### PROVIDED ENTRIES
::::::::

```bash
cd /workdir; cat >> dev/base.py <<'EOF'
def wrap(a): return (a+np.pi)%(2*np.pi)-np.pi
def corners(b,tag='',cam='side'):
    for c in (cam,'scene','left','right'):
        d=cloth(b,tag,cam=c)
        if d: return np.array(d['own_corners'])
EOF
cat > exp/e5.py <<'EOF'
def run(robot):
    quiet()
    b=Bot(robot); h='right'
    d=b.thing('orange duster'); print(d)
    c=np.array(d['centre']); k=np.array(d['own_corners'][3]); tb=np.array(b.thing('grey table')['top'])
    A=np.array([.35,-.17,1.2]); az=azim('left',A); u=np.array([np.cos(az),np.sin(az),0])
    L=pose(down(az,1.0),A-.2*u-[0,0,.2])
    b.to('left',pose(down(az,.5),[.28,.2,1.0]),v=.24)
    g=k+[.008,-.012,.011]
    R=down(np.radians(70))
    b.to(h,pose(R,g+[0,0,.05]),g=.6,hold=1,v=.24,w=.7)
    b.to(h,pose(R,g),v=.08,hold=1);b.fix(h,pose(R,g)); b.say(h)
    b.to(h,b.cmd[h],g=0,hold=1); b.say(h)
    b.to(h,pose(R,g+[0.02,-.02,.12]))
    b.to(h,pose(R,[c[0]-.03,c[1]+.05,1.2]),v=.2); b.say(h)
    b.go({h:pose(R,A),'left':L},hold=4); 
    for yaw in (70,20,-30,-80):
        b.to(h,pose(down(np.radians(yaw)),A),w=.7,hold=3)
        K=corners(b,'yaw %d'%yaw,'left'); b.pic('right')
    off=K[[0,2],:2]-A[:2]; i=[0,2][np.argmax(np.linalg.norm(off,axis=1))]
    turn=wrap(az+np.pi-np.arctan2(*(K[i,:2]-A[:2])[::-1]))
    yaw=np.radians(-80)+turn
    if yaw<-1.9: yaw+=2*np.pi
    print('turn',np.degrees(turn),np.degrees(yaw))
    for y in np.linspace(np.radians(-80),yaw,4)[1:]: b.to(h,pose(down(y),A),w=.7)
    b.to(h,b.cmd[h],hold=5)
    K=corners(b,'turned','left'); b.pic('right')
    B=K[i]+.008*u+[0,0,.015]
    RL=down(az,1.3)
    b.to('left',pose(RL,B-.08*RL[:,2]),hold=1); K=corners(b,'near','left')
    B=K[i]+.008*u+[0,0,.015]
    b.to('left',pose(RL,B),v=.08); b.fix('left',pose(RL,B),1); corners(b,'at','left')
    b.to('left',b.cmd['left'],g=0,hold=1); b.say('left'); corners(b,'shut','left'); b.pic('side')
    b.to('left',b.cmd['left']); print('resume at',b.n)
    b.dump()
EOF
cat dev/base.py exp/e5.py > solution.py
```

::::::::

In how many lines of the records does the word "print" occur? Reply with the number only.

3